Onderwerp: Bezoek-historie

Plausibiliteitsoordeel ex ante vergoeding indirecte meerkosten GGZ 2021 (aanbieders met een Zvw-omzet tussen €1-10 mln.)

Dit onderwerp bevat de volgende rubrieken.

1 Inleiding

Zorgverzekeraars Nederland (hierna: ZN) heeft een landelijke compensatieregeling opgesteld voor GGZ-aanbieders met verblijf én/of een omzet tussen €1-10 mln. om de door de betreffende zorgaanbieders gemaakte indirecte meerkosten van COVID, te vergoeden voor het jaar 2021.

Doel van het plausibiliteitsoordeel

De NZa heeft in de Beleidsregel continuïteitsbijdrage en meerkosten in verband met de uitbraak van het SARS-CoV-2 virus (BR/REG-20157) de prestatie 'meerkosten' vastgesteld naar aanleiding van de uitbraak van COVID. Met deze prestatie kunnen extra kosten in rekening worden gebracht die een zorgaanbieder maakt voor de levering van zorg.

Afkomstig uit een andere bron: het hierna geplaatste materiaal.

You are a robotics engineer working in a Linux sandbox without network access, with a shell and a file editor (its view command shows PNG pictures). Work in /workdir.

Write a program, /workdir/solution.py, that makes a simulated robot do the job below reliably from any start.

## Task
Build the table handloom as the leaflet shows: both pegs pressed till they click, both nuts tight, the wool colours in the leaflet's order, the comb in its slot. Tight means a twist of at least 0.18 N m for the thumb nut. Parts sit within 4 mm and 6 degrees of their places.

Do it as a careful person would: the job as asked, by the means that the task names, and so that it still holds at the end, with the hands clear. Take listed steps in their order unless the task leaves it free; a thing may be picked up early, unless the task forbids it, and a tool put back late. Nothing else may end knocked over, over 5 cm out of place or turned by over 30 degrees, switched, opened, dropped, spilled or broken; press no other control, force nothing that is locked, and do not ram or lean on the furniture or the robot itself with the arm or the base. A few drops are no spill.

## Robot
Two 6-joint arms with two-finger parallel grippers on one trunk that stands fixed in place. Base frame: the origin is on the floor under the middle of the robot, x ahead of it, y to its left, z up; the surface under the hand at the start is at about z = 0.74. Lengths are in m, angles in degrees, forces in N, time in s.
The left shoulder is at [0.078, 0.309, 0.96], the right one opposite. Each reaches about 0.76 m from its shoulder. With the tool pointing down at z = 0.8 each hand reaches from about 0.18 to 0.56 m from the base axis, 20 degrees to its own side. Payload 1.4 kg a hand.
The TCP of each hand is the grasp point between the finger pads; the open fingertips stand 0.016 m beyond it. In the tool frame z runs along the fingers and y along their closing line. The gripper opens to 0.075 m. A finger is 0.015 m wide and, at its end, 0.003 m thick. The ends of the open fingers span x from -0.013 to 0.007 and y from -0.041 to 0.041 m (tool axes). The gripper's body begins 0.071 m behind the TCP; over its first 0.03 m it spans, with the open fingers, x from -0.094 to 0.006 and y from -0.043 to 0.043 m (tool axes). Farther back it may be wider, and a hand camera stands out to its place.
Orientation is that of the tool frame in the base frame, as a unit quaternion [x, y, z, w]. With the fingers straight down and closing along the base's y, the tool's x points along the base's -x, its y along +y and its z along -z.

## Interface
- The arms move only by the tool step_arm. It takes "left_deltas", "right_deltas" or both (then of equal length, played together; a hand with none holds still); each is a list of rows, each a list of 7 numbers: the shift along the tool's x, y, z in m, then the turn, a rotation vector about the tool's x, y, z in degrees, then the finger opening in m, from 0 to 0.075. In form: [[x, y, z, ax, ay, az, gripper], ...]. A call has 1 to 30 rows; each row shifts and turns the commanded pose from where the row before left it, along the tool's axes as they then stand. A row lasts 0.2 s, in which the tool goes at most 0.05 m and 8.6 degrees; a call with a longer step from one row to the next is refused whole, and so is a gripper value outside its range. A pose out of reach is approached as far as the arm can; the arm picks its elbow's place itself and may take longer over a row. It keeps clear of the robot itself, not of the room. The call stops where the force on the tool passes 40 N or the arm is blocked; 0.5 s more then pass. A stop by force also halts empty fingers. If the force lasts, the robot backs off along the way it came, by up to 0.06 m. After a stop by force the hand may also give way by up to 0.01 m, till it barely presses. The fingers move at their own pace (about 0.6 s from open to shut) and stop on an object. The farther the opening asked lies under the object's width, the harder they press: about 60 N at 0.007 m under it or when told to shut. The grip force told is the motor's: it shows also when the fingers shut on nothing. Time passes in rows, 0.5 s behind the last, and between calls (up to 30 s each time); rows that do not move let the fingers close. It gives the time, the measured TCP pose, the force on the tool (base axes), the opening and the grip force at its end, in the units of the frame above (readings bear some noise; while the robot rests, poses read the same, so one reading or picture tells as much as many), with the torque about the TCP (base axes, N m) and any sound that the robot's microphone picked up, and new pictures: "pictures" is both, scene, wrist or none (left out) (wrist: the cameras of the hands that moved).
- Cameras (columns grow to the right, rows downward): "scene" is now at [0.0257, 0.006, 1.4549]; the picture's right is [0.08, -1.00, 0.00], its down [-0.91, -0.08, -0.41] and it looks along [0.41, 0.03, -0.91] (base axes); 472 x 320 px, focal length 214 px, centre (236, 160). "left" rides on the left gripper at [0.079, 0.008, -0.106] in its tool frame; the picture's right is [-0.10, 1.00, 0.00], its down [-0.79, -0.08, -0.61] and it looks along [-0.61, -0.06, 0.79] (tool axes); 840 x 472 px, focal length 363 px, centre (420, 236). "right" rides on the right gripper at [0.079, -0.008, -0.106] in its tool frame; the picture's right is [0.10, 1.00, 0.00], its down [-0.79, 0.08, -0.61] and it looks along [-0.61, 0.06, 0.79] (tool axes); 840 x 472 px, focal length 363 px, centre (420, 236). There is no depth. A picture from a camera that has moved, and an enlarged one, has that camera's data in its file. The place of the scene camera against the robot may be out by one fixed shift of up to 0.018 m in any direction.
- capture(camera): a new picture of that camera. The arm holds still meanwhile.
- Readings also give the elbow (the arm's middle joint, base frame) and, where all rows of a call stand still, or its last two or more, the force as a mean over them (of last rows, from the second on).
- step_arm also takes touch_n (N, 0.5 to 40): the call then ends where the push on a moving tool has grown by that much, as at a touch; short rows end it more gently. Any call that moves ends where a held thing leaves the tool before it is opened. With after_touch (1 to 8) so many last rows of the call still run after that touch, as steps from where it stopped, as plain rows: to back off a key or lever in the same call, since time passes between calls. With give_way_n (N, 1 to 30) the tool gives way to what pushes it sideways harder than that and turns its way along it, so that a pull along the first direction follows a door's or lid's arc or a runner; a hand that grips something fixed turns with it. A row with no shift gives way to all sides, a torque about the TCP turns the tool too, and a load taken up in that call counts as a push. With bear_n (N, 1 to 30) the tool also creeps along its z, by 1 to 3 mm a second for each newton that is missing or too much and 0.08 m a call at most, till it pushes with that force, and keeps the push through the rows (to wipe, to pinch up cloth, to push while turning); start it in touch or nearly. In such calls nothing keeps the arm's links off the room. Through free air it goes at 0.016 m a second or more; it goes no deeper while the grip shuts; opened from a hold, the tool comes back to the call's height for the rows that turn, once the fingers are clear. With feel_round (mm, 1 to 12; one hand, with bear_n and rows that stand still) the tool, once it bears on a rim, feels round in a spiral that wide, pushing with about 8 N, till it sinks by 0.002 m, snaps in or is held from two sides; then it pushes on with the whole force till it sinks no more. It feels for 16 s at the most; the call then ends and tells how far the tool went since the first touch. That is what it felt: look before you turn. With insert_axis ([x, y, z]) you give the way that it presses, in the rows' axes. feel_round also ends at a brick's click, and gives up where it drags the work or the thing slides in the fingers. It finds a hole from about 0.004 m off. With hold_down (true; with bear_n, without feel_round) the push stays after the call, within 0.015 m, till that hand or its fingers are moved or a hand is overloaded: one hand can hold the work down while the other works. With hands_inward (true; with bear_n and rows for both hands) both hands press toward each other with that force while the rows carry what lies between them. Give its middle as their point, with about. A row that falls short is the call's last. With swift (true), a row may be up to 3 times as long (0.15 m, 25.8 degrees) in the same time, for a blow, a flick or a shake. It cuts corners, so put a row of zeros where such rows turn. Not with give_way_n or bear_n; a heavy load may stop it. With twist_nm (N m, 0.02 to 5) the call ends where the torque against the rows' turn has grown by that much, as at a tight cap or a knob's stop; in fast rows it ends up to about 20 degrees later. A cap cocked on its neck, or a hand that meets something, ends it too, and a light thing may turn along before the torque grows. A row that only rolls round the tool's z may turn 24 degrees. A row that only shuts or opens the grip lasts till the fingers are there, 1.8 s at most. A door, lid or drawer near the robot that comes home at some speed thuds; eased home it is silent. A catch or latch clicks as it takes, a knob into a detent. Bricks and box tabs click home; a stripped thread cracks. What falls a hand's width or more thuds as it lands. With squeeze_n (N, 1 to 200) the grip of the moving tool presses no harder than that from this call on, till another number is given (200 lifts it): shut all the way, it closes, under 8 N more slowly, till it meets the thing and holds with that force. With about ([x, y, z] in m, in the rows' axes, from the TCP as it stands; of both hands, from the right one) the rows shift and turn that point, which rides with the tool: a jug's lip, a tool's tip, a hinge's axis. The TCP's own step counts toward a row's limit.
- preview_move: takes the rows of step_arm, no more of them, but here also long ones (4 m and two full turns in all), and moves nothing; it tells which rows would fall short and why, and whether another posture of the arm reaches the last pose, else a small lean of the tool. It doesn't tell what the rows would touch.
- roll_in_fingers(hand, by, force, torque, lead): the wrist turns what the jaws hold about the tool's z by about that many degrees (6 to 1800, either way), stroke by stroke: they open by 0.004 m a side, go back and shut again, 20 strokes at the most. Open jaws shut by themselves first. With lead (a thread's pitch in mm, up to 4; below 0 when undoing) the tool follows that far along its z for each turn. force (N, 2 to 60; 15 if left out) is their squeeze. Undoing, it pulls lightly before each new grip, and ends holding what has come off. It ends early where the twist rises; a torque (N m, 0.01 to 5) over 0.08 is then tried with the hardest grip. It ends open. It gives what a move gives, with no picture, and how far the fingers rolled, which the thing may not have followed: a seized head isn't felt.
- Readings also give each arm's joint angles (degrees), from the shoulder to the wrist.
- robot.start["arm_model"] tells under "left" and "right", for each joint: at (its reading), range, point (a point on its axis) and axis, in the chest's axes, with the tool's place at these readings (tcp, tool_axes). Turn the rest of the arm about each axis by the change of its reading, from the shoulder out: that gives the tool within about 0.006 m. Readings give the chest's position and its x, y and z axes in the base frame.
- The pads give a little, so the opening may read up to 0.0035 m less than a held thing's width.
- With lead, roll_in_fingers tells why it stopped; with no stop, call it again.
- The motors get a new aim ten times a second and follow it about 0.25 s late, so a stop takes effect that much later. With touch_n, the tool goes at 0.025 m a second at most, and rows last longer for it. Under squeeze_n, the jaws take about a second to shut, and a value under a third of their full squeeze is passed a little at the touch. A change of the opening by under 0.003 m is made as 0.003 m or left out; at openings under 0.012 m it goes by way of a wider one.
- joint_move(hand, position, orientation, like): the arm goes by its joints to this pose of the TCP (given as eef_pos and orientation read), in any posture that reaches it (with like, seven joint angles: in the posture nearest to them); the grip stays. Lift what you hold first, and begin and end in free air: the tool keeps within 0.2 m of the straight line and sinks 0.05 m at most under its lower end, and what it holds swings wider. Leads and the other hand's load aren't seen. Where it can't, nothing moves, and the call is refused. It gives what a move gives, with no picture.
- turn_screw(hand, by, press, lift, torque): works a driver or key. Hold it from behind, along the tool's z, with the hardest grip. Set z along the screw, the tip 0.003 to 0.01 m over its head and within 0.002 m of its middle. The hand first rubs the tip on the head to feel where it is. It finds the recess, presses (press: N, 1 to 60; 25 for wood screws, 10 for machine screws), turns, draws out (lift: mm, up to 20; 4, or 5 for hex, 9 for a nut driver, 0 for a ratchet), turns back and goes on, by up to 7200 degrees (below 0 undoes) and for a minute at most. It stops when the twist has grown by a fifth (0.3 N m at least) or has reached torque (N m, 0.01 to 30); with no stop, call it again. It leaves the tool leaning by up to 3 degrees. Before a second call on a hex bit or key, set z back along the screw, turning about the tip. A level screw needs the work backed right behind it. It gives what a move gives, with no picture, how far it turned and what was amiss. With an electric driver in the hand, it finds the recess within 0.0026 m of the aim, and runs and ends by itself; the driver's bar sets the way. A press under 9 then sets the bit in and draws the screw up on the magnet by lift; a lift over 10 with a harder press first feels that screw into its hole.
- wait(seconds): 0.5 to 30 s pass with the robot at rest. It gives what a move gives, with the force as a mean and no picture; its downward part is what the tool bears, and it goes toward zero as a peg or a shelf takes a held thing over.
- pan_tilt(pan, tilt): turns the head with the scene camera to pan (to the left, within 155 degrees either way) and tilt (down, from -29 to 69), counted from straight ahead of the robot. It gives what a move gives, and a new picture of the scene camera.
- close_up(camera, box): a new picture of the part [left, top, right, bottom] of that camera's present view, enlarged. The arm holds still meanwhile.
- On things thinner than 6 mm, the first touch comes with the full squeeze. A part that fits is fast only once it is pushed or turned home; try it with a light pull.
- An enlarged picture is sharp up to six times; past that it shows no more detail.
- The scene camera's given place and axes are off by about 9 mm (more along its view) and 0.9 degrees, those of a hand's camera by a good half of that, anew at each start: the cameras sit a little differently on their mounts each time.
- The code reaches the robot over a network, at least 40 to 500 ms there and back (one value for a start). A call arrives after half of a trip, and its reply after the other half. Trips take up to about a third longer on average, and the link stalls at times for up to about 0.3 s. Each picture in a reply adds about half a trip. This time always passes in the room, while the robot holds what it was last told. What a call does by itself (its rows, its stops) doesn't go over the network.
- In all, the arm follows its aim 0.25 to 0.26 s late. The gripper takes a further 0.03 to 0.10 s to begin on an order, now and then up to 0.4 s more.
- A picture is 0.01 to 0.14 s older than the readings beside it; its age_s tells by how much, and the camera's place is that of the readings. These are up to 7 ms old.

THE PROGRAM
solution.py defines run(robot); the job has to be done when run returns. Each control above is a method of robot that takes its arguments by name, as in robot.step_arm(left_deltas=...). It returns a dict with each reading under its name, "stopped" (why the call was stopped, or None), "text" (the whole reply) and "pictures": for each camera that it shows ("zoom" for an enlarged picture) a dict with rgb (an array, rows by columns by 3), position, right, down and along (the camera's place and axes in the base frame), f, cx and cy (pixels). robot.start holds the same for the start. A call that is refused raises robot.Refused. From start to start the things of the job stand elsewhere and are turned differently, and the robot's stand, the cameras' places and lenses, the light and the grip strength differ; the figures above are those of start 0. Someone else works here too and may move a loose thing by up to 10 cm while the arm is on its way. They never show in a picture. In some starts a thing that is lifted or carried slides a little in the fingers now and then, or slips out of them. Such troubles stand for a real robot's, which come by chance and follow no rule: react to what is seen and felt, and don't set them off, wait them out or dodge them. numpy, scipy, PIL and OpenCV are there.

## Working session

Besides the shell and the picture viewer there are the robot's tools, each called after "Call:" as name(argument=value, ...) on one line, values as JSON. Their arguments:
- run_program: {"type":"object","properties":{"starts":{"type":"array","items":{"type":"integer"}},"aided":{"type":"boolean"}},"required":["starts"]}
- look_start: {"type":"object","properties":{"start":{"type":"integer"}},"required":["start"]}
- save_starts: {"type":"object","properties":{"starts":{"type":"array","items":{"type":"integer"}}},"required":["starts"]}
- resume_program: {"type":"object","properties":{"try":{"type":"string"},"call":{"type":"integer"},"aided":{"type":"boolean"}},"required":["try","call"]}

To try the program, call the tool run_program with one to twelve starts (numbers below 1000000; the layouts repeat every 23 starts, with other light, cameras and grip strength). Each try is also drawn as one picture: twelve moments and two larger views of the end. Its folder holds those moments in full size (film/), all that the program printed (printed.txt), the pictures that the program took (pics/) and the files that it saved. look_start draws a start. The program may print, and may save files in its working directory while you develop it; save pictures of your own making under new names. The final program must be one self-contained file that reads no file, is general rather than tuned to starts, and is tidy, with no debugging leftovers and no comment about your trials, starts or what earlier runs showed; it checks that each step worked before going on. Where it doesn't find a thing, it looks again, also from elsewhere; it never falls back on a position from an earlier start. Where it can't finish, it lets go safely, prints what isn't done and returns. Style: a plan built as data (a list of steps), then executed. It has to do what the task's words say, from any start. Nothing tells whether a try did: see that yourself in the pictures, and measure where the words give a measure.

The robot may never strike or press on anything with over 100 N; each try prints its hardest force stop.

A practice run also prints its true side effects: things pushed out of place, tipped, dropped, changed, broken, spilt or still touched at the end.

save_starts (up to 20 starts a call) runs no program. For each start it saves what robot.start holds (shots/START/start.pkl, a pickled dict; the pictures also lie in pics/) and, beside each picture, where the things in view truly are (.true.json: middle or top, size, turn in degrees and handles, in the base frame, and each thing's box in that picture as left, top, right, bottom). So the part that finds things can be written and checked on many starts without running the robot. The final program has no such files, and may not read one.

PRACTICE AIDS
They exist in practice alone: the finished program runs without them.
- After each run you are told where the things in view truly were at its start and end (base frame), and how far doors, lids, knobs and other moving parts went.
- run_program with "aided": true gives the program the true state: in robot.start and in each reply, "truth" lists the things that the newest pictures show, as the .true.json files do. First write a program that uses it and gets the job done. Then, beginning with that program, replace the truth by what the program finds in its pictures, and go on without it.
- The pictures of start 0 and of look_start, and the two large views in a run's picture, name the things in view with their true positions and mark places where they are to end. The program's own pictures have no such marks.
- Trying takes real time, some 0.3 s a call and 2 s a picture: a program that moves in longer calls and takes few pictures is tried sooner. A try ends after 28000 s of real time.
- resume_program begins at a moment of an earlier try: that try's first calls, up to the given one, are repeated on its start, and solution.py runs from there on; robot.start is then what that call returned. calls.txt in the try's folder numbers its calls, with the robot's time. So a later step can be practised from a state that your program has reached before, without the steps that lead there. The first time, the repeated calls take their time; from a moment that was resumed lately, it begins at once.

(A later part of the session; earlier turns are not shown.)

De uitvoering van de ministeriële regeling is door Zorginstituut Nederland (hierna ZINL) uitgewerkt in de Beleidsregels catastroferegeling 2020 en 2021 COVID-19 van 17 december 2020 (kenmerk 2020046606). In deze beleidsregels, die de extra bijdrage voor zorgverzekeraars in verband met de COVID-pandemie nader regelt, is in artikel 2 lid 1 sub c als voorwaarde voor inbreng in de catastroferegeling opgenomen, dat de hoogte van de indirecte meerkosten plausibel moet zijn. Zorgverzekeraars kunnen een afspraak maken over de vergoeding van indirecte meerkosten. Aan de plausibiliteitstoets is op grond van artikel 2 lid 2 sub a voldaan indien de NZa de afspraken plausibel heeft gevonden. De NZa kan bij haar oordeel over de plausibiliteit van de afspraken rekening houden met alle bijzondere omstandigheden als gevolg van de COVID-pandemie.

2 Uitkomsten onderzoek

Ons onderzoek heeft zich gericht op onze taak of de door ZN vastgestelde regeling ter compensatie van de gemaakte indirecte meerkosten COVID plausibel is. Hiermee bedoelen we dat voldoende aannemelijk moet zijn gemaakt dat de in de regelingen opgenomen vergoedingsafspraken de werkelijke kosten redelijkerwijs benaderen. Hierbij hebben wij rekening gehouden met alle bijzondere omstandigheden als gevolg van de COVID-pandemie.

Voorgelegde regeling

Zorgverzekeraars hebben voor het jaar 2021 op 05 mei 2022 een verzoek voorgelegd voor een plausibiliteitsoordeel op een ex ante meerkostenregeling voor GGZ-aanbieders met verblijf én/of een omzet tussen € 1-10 mln. Op 4 oktober 2022 zijn de resultaten aangeleverd van een onderzoek naar de gemaakte indirecte meerkosten van de betreffende GGZ-aanbieders in 2021. De uitgangspunten voor dit onderzoek zijn tot stand gekomen in overleg met de NZa. De NZa heeft de opzet en uitvoering van het onderzoek naar de gemaakte indirecte meerkosten beoordeeld en is van mening dat hierop kan worden gesteund.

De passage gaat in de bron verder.